Hi Ted,
You wrote: "But I want to urge some caution here. I think what Babbage was
really saying is that God foreknows and foreordains all of natural history,
so that the designs are conceived in God's mind before they are actually
carried out in the natural world. When they are carried out, however, they
may well involve
sudden jumps -- here I believe the equivalent of separate creations - that
are nevertheless lawlike, if one knows the larger picture visible to the
creator. This is highly sophisticated material, and (again) I urge some
caution in interpreting it. In other words, Pim, I think Babbage was
arguing for *both* front-loaded design *and* special creation."
This is interesting. I found a web page that makes a similar claim:
"In 1837 he published his Ninth Bridgewater Treatise, to reconcile his
scientific beliefs with Christian dogma. Babbage argued that miracles were
not, as Hume write, violations of laws of nature, but could exist in a
mechanistic world. As Babbage could program long series on his calculating
machines, God could program similar irregularities in nature."
http://ei.cs.vt.edu/~history/Babbage.html
Would it be correct to suppose that Babbage's argument was a response to
Hume's arguments about miracles?
"One of the problems with garden variety ID, IMO, is that it so often fails
to rise to the level of Babbage's work. But Babbage fits in beautifully
with ID. And also with those who want to see the divine hand in
evolution--as long as that hand is clearly visible."

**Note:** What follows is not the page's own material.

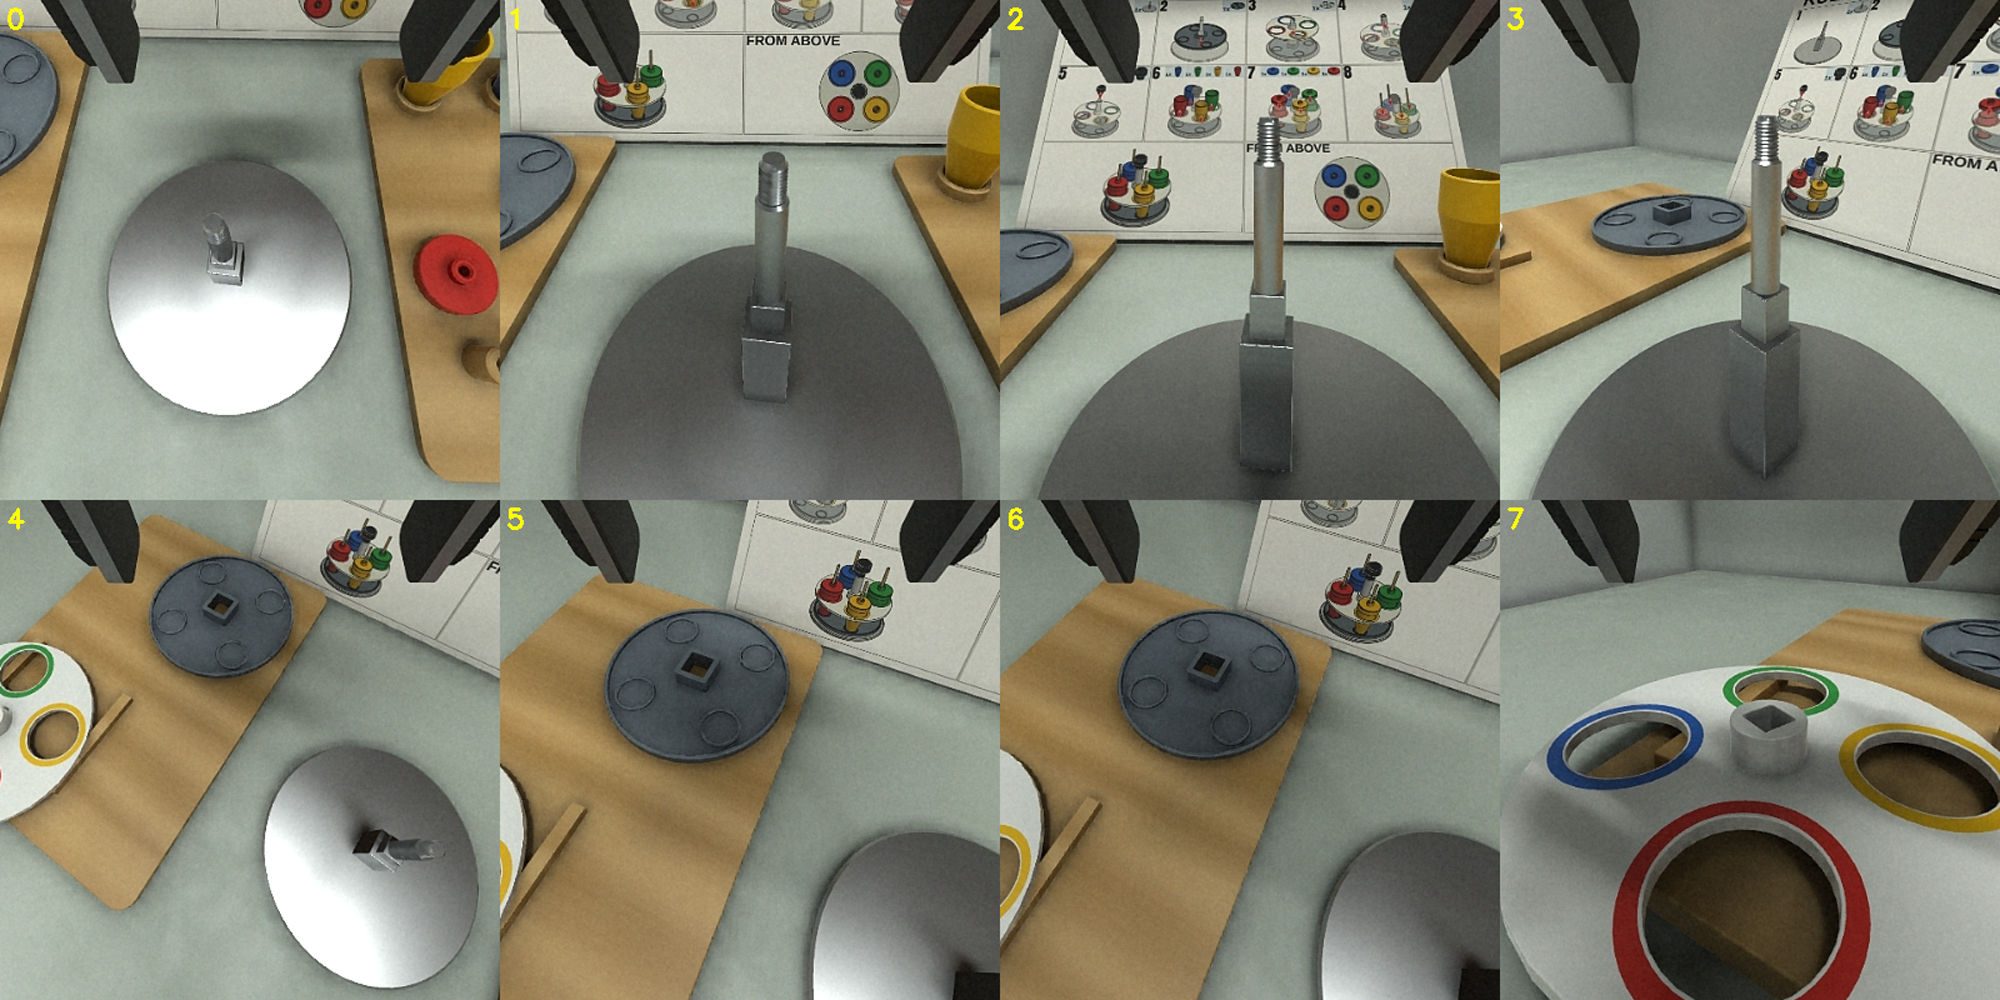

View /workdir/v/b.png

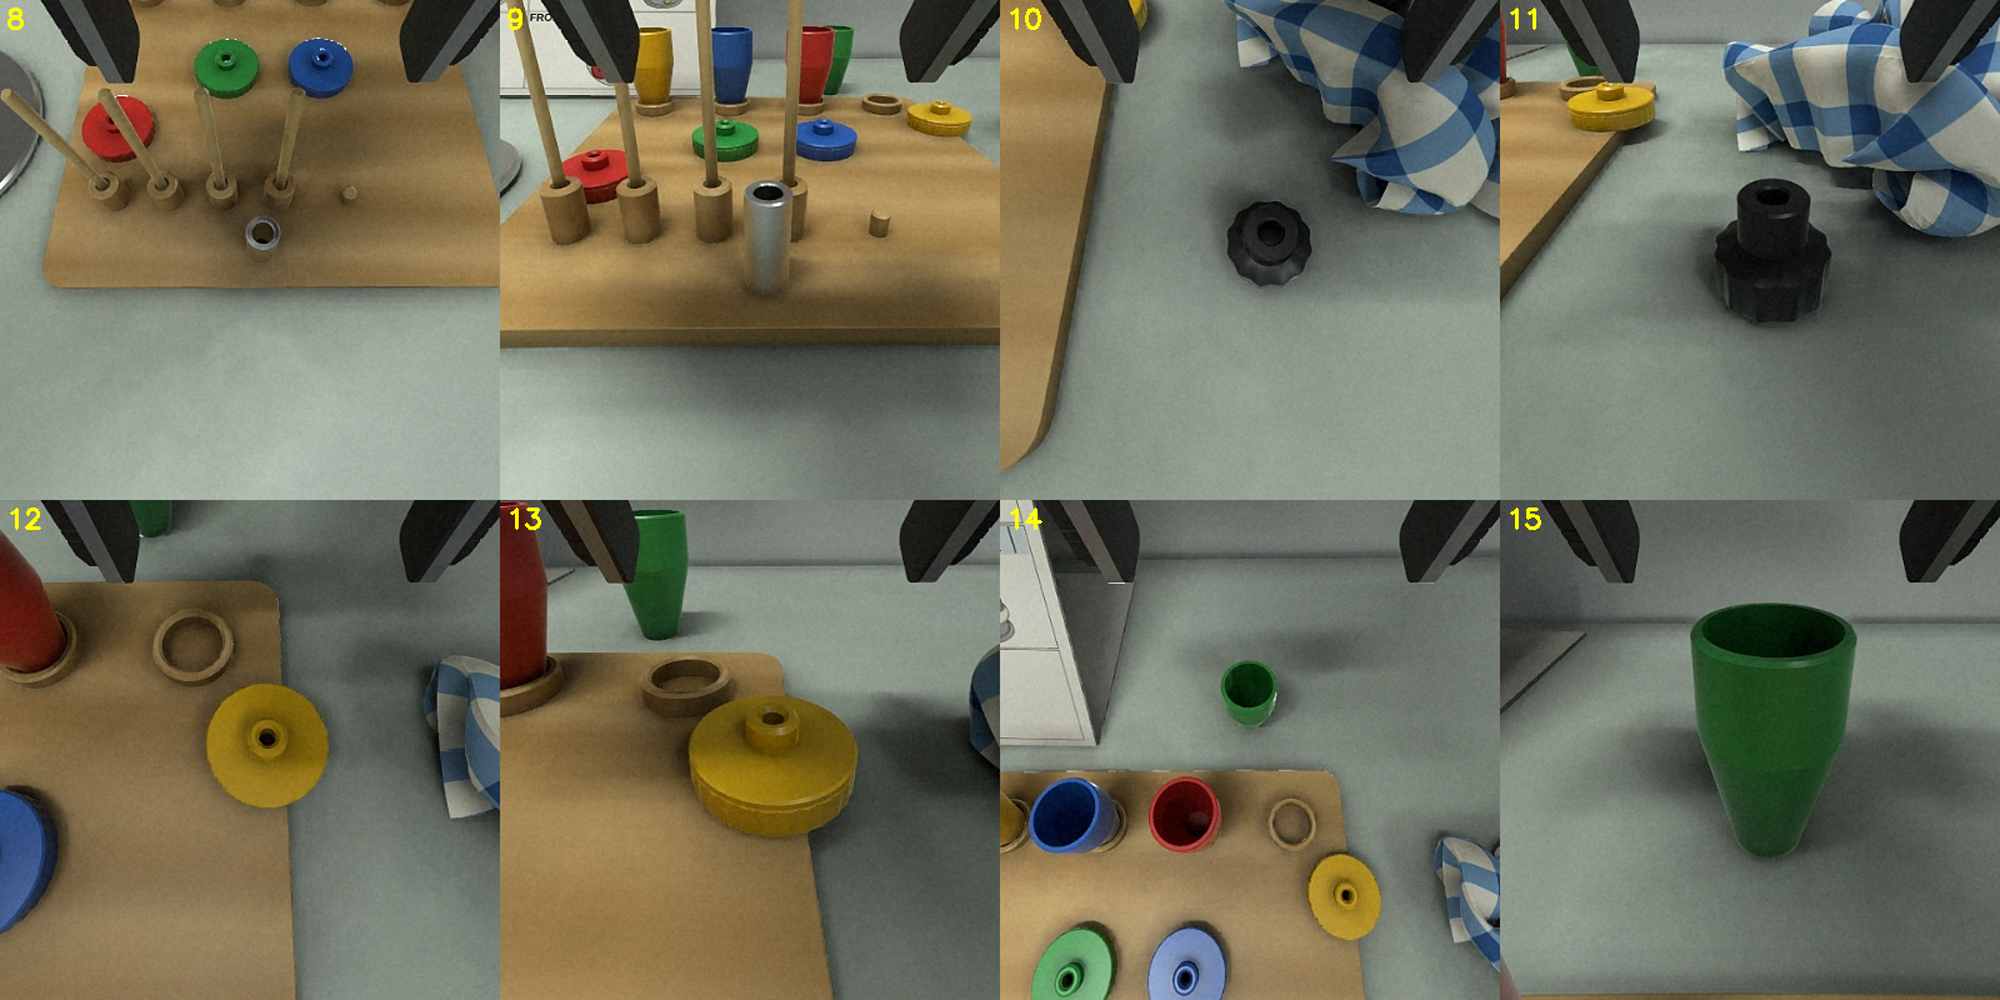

My ID views have long centered around front-loading which ironically stem
from a peripheral line from Behe's first book. Anyway, I just found
Babbage. My views are not nearly as ambitious, as I am reluctant to attach
theological significance to them. I more modestly ponder the possibilities
of designing the future through the present and how our increasingly
enhanced understanding of evolution makes this more and more plausible.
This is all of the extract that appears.